I spotted this article in the Irish Times, and thought it interesting. While it's part of the PriceWatch series, it raises a number of environmental questions.I would be an occassional purchaser of bottled water, but I tend to reuse the bottles to bring tap water around with me. I hadn't really considered the environmental costs of it, though the financial absurdity is something I'm aware of.
- What's the story with bottled water?
We like to complain about rip-offs in this country, but sometimes we only have ourselves to blame. Last year, Irish consumers spent hundreds of millions of euro on 135 million bottles of water while everywhere, outside a handful of blackspots, good quality drinking water flowed freely from taps.
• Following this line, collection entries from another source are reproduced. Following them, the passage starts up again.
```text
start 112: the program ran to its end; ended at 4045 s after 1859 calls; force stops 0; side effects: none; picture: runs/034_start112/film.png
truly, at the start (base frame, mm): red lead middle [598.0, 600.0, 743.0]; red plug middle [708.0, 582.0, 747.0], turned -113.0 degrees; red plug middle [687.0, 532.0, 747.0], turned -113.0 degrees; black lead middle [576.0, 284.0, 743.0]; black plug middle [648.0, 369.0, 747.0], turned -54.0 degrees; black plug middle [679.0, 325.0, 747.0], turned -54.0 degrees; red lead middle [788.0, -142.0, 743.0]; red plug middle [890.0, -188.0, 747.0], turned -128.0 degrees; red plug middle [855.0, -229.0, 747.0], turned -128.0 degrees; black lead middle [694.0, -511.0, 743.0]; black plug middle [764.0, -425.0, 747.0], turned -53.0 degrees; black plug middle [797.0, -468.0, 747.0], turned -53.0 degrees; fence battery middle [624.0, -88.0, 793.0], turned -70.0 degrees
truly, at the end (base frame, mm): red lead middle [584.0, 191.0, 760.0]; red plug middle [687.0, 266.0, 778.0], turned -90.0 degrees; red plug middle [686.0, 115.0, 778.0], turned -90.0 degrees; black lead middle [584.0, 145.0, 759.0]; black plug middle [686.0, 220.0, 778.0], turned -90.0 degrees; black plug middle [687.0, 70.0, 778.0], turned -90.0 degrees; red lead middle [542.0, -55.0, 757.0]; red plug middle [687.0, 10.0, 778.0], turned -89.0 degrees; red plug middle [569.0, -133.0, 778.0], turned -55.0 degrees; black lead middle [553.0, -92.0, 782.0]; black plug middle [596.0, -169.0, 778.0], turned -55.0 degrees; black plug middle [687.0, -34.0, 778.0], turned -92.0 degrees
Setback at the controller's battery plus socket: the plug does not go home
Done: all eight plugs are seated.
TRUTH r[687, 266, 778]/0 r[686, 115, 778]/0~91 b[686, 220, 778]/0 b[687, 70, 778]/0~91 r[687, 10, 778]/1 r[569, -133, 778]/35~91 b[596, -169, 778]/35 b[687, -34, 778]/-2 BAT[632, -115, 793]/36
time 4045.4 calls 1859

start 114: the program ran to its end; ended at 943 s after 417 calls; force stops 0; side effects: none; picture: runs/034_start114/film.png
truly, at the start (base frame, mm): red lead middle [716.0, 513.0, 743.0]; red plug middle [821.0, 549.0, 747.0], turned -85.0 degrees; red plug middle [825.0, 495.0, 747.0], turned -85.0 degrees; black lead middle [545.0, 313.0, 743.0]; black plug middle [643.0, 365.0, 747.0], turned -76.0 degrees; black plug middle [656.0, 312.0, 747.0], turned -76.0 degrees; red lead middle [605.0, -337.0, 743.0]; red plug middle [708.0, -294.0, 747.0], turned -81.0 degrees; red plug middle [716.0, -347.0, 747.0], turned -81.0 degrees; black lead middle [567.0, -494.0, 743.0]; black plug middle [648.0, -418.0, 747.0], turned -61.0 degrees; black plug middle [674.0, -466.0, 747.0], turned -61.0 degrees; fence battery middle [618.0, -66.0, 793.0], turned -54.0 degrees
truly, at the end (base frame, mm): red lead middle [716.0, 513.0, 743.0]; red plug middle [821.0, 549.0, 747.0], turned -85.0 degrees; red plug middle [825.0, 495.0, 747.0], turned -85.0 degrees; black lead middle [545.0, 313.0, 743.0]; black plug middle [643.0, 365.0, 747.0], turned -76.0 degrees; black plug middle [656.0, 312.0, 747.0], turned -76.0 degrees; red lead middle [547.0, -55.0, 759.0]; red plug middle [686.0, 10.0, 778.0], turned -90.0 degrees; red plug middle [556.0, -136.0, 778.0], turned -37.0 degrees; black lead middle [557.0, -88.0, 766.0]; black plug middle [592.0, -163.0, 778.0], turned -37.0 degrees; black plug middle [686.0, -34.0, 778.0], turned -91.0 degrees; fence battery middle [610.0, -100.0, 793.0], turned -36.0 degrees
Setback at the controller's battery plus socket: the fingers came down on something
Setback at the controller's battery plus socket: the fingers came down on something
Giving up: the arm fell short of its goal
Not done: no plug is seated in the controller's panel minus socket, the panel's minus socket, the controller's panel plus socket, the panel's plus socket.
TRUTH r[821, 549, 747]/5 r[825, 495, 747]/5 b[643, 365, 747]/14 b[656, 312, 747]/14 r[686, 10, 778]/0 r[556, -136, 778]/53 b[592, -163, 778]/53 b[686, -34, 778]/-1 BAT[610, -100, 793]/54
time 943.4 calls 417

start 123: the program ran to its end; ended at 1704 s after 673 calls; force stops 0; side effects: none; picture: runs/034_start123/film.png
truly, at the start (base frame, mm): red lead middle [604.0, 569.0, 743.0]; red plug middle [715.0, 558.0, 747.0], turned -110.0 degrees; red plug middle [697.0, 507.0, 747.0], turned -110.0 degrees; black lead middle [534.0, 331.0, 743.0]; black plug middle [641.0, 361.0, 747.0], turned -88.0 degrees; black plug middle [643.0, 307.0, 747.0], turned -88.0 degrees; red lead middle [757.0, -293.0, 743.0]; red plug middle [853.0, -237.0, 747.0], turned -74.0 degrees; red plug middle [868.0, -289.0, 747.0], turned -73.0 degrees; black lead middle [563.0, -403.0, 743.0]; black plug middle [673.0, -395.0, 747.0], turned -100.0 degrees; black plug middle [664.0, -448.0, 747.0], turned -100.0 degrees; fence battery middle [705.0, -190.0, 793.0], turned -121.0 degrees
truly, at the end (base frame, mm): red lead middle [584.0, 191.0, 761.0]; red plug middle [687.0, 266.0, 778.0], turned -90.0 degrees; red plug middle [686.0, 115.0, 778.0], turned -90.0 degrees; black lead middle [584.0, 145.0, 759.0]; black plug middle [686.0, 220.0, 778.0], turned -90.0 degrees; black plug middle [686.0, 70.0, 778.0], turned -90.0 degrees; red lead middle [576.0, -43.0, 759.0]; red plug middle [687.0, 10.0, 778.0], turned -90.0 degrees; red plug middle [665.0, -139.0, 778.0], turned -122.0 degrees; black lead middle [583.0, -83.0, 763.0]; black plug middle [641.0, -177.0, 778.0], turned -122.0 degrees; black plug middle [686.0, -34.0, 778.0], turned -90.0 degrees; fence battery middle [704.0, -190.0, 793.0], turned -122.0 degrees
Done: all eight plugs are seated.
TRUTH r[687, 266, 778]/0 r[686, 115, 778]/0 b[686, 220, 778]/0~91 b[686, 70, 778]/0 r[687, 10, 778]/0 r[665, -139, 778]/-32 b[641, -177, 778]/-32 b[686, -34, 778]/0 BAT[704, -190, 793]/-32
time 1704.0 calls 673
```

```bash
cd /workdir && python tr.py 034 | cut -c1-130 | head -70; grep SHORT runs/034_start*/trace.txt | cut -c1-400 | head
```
The average price of a litre of bottled water in Ireland is around €1.50 - and it sells for several times that amount in many restaurants and cinema foyers. It is not just financial cost but bottled water's environmental impact that is making a growing number of people uneasy, as the BBC's Panorama programme showed last week when it put Britain's love affair with the bottle under its microscope.
Worldwide, consumers spent more than €30 billion on bottled water last year, while 2.5 million tonnes of plastic bottles ended up in landfills or as litter. In the US, 30 million water bottles are dumped in landfills every day.
The production of a litre of bottled water emits hundreds of times more greenhouse gases than a litre of tap water. According to the Earth Policy Institute, around 2.7 million tonnes of plastic are used for bottles each year and making all the bottles for the US market takes 17 million barrels of oil - enough fuel to keep half of Ireland's two million cars motoring for a year.
The most sobering statistic comes from the World Health Organisation, which has reported that at least 1.6 million people die each year from drinking contaminated water: 90 per cent of these are children under five. Significantly more is spent in the developed world on bottled water every year than would be needed to eradicate the deaths of all those children infected with fatal waterborne illness.
Is it any wonder that on Panorama , British environment minister Phil Woolas said it was "morally unacceptable to spend hundreds of millions of pounds on bottled water when we have pure drinking water, when at the same time one of the crises facing the world is the supply of water. There are many countries who haven't got pure tap water. We should be concentrating our efforts on putting that right".
Apart from the problem of contaminated water in some areas of the country, can any posters give a good reason for the amount we spend on bottled water in Ireland?